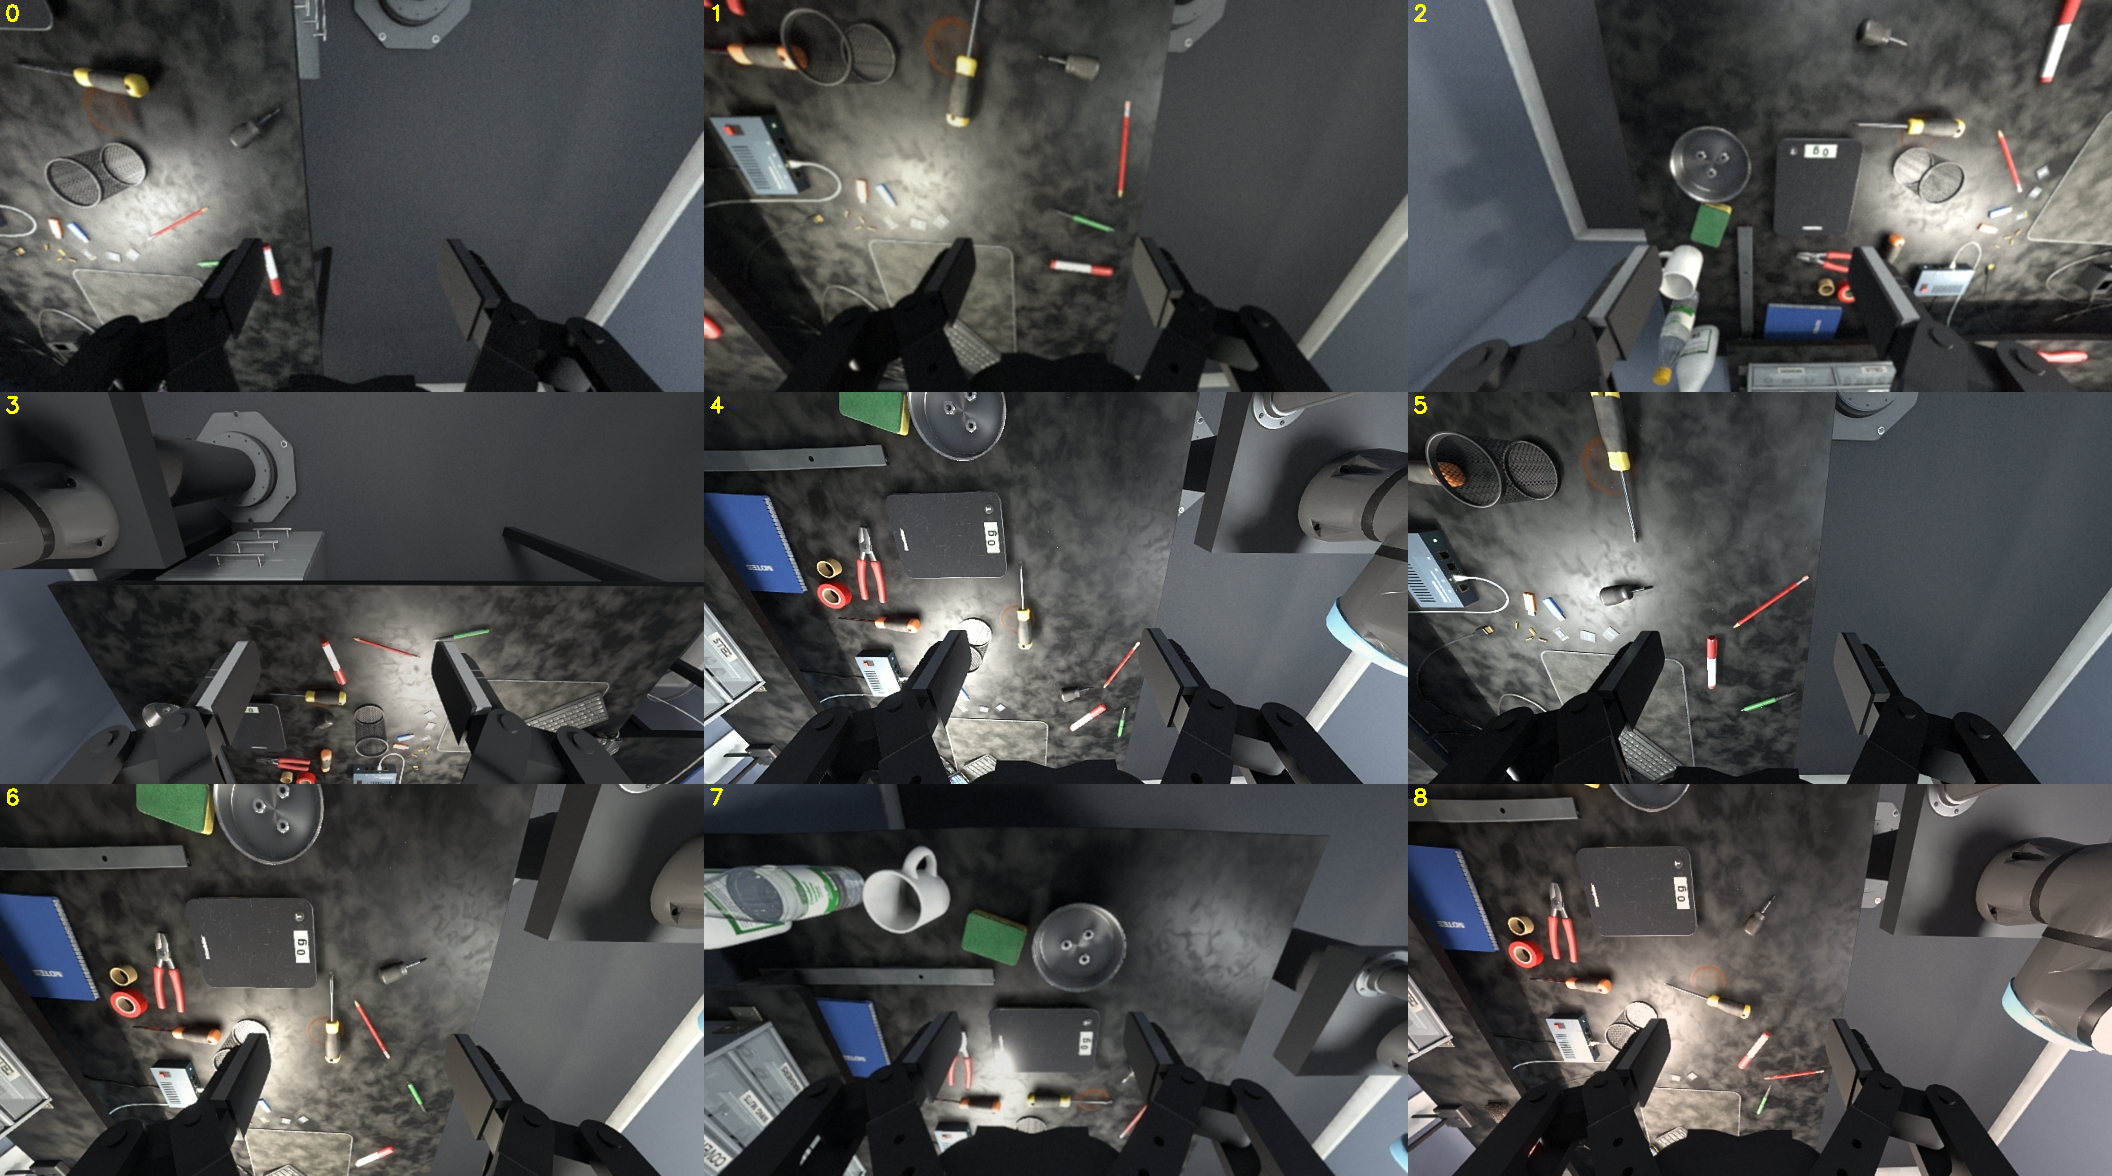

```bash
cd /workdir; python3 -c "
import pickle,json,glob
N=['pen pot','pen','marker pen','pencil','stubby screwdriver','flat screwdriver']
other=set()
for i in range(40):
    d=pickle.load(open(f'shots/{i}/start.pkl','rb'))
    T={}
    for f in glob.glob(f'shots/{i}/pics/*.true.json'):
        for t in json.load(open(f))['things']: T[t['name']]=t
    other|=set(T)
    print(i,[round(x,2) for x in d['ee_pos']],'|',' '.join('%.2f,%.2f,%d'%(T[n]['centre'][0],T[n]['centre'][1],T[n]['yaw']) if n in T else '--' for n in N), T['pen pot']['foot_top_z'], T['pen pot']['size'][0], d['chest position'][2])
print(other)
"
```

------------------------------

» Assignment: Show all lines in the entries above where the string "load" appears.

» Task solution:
    d=pickle.load(open(f'shots/{i}/start.pkl','rb'))
        for t in json.load(open(f))['things']: T[t['name']]=t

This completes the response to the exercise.